Albert Mickey: neunundvierzig Jahre alt, Geburtsort London. Eine Kette von Festnahmen und Verurteilungen wegen kleinerer Vergehen, dazu mehrere Male weiterer, ebenfalls geringfügiger Delikte verdächtigt, jedoch mangels Beweisen nicht verurteilt. Vor achtzehn Jahren Ada Partridge geheiratet, läßt sich irgendwann scheiden (Datum liegt nicht vor), lebt dann bekanntermaßen eine Zeitlang mit zwei Frauen zusammen, wird bei einer von ihnen der Kuppelei verdächtigt. Nähere Bekannte oder Verwandte nicht erwähnt, ebensowenig wie die Adresse seiner Frau; kein spezieller Umgang.
Nachdem er gebeten hatte, ihm die Akte zuzusenden, legte Bressett auf. Mickey schien einer von diesen kleinen Gaunern gewesen zu sein, die nicht viel Phantasie besitzen und irgendwie zu altmodisch sind, um Gewalt anzuwenden. Als Krimineller eine Niete. Warum wurde er ermordet? Falls es Mord war.

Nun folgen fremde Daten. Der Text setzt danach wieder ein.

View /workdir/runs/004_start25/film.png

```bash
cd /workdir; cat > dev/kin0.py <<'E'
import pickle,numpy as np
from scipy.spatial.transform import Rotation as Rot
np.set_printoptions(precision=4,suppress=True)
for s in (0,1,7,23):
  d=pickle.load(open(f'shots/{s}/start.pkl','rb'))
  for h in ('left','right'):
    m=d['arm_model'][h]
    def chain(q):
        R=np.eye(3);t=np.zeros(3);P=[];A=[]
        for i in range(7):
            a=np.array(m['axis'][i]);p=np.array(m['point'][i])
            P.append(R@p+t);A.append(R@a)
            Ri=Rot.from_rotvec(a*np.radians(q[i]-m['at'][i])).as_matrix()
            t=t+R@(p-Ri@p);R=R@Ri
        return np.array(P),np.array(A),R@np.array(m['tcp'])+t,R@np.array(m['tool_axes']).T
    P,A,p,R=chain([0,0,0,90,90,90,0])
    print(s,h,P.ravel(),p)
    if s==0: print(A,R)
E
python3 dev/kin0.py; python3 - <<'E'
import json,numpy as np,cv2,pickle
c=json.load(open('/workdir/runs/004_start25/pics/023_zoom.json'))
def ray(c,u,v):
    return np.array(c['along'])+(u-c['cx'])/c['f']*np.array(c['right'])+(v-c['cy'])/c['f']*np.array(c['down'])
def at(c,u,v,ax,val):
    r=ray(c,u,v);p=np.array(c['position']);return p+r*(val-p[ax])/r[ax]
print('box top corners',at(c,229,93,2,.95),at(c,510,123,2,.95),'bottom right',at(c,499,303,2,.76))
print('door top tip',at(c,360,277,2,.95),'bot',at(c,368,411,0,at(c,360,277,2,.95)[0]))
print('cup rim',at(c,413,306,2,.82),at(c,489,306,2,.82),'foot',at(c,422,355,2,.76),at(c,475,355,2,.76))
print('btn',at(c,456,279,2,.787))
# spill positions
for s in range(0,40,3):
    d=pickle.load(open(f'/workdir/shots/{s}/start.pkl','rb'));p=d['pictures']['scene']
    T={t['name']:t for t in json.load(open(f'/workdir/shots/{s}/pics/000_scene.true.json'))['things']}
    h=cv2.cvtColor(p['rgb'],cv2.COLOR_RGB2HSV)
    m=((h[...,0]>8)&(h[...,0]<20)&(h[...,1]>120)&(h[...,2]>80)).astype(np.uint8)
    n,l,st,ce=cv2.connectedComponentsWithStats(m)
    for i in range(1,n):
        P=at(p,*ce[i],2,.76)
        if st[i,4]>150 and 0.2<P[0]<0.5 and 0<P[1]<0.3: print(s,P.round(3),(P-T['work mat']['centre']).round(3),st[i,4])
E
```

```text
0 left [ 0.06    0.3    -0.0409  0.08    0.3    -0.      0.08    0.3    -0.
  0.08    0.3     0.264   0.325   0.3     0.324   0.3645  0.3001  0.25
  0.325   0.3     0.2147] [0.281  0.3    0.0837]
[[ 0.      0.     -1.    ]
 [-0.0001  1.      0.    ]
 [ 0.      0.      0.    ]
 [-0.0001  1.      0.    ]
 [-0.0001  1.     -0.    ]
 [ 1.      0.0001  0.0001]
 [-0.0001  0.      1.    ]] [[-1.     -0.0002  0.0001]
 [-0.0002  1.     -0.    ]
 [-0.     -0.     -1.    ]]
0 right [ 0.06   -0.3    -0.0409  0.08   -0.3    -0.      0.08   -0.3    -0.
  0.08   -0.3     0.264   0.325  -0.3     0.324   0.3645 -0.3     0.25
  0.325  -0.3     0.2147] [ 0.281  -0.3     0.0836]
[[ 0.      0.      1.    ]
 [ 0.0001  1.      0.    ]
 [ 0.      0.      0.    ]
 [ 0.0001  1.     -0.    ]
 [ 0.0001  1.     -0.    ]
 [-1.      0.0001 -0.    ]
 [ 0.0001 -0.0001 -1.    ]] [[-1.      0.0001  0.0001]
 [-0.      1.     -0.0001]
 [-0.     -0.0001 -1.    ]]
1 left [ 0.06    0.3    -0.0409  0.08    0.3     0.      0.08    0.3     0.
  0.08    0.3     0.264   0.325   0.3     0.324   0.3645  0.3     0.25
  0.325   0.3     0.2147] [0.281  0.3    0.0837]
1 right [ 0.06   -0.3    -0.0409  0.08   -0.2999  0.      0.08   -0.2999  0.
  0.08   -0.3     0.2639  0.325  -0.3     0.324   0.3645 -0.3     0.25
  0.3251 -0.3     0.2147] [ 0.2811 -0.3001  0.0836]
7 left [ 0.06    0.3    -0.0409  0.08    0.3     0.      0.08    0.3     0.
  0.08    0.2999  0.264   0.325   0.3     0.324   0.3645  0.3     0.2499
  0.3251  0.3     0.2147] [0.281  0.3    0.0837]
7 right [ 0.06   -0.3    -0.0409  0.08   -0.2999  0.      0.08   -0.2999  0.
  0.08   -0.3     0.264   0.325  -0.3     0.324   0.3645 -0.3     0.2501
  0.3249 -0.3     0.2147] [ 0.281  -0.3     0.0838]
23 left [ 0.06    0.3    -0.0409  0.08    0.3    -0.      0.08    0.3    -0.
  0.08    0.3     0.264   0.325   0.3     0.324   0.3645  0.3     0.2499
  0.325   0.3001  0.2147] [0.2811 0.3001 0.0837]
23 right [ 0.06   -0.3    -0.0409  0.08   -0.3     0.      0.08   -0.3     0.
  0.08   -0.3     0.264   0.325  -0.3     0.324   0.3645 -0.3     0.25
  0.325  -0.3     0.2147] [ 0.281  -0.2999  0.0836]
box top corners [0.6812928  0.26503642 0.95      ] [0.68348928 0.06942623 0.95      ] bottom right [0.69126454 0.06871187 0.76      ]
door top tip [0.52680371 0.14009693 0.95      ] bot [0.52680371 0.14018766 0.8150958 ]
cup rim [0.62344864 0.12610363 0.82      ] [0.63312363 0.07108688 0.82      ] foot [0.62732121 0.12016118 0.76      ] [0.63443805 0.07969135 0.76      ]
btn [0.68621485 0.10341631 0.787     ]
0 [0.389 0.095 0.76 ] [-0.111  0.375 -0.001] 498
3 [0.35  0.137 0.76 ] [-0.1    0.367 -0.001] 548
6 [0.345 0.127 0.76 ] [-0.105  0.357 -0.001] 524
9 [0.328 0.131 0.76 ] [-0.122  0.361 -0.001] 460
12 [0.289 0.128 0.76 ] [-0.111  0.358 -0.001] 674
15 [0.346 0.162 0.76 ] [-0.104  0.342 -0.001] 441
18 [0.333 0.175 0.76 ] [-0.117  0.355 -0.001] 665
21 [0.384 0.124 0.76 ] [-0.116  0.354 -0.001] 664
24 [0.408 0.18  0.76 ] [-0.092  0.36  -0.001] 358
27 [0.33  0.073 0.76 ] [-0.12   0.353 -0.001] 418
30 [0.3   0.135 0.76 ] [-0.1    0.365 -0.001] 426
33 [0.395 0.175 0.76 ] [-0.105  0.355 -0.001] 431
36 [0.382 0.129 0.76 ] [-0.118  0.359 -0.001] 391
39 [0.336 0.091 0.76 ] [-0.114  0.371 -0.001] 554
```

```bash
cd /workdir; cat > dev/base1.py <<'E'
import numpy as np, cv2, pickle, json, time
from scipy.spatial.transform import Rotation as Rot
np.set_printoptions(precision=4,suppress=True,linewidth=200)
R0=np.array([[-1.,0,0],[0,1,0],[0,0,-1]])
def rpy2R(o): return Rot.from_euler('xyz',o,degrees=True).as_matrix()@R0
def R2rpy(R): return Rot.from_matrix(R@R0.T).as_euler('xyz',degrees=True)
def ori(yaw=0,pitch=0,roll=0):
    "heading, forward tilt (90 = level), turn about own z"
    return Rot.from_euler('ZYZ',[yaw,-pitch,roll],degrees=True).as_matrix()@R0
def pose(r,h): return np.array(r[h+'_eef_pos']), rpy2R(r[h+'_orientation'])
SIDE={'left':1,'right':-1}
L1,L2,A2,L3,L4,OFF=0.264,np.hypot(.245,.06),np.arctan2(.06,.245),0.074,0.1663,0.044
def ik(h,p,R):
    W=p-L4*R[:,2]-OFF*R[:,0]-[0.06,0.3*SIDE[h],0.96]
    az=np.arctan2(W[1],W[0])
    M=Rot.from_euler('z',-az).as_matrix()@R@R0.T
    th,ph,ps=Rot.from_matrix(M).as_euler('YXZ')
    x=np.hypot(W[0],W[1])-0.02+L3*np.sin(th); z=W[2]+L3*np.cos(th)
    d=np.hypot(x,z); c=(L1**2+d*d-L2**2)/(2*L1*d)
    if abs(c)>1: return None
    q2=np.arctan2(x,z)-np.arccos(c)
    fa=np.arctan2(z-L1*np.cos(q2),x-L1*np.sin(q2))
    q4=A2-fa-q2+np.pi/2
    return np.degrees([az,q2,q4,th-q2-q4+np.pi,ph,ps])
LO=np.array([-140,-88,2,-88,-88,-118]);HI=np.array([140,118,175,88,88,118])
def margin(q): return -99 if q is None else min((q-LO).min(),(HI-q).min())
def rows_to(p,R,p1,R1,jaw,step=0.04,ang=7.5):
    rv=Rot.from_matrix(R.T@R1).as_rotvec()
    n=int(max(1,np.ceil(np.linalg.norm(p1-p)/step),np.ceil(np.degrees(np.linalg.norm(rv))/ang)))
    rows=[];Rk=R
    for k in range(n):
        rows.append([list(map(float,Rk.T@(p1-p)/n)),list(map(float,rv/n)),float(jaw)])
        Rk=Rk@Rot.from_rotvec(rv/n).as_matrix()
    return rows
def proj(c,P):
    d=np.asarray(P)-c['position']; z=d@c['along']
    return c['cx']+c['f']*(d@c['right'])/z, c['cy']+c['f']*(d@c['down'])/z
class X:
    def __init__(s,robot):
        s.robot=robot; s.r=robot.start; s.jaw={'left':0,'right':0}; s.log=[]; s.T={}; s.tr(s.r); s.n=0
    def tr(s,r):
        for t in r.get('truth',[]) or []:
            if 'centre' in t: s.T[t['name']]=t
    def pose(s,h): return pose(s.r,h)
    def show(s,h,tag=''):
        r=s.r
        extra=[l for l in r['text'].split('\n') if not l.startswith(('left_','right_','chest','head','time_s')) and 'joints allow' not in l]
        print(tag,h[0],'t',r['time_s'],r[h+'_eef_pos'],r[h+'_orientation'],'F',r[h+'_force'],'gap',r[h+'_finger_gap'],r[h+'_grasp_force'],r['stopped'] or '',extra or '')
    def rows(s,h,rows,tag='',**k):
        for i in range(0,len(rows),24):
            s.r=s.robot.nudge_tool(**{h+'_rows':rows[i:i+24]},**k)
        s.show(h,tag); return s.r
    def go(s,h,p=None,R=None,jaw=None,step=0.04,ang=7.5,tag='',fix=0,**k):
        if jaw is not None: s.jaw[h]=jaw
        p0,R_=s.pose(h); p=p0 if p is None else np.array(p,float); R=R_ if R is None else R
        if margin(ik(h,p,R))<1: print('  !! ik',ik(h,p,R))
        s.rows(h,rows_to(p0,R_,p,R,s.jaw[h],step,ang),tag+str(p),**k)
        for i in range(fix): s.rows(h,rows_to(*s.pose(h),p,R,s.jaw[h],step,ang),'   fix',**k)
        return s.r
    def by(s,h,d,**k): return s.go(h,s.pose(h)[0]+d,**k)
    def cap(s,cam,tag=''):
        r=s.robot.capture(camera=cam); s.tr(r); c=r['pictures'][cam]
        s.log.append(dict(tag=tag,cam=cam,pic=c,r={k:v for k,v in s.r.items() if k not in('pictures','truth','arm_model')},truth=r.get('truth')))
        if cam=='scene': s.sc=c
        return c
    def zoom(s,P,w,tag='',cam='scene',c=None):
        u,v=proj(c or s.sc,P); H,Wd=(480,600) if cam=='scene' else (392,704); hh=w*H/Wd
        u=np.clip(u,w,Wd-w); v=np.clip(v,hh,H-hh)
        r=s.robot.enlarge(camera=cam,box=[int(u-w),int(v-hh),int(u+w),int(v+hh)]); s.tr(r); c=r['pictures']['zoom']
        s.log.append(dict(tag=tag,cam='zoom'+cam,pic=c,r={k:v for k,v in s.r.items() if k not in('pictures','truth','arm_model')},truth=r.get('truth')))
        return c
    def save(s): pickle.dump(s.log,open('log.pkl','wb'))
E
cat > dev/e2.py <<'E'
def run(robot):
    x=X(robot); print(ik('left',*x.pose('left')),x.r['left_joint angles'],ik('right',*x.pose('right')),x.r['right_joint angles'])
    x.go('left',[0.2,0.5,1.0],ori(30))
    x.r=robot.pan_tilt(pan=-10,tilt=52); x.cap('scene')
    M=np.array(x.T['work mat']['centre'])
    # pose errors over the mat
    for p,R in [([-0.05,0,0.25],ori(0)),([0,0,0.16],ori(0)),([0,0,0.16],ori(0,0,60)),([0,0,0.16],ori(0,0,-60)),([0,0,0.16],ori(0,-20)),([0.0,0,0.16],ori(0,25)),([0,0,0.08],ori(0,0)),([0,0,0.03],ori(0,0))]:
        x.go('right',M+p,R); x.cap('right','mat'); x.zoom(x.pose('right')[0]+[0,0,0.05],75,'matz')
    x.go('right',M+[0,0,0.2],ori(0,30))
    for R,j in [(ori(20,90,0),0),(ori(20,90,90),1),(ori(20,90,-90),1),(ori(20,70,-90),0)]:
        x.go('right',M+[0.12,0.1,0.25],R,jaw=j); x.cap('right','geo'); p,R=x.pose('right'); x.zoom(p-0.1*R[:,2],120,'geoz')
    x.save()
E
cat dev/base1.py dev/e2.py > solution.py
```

Bressett ging über den Korridor zu Campsons Büro. Der Sergeant telefonierte gerade, und er mußte fast fünf Minuten warten, bevor er ihm den Bogen mit den Einzelheiten aus Mickeys Akte übergeben konnte.
»Das hilft uns nicht viel weiter«, sagte Campson.
»Stimmt, Sergeant.«
»Wir müssen irgendwie herausfinden, auf was er gestoßen ist, und mit wem er es zu tun bekam. Für den Anfang sollten Sie sich mal anhören, was seine Frau uns zu sagen hat.«
»Aber ihr derzeitiger Aufenthaltsort ist unbekannt …«
»Ich kann lesen«, schnitt Campson ihm das Wort ab. »Und hier steht doch nur, was die von der Registratur behaupten, und die sind die meiste Zeit zu faul, genaue Nachforschungen anzustellen. Halten Sie sich also an die letzte Adresse, finden Sie heraus, wo sie geheiratet haben, hören Sie sich bei seinen Verwandten um … Irgend jemand wird schon wissen, wo sie jetzt steckt. Haben Sie eigentlich schon die Leute in dieser Pension verhört, um etwas aus seiner jüngsten Vergangenheit zu erfahren?«
Bressett schwankte, ob er darauf hinweisen sollte, daß Mickey vermutlich keine Angehörigen gehabt hatte, entschied sich dann aber klugerweise, es nicht zu tun. »Nein, Sergeant.«
»Und warum nicht, verdammt noch mal? Muß ich Ihnen denn in allen Einzelheiten vorkauen, was Sie zu tun haben, und wie Sie es zu tun haben?«
»Es fehlte einfach die Zeit …«
»Dann nehmen Sie sich die Zeit!«
Bressett gab keine Antwort. Der Sergeant hatte etwas von einem Schinder an sich, und Bressett war nicht der Typ, sich gegen einen Ranghöheren aufzulehnen.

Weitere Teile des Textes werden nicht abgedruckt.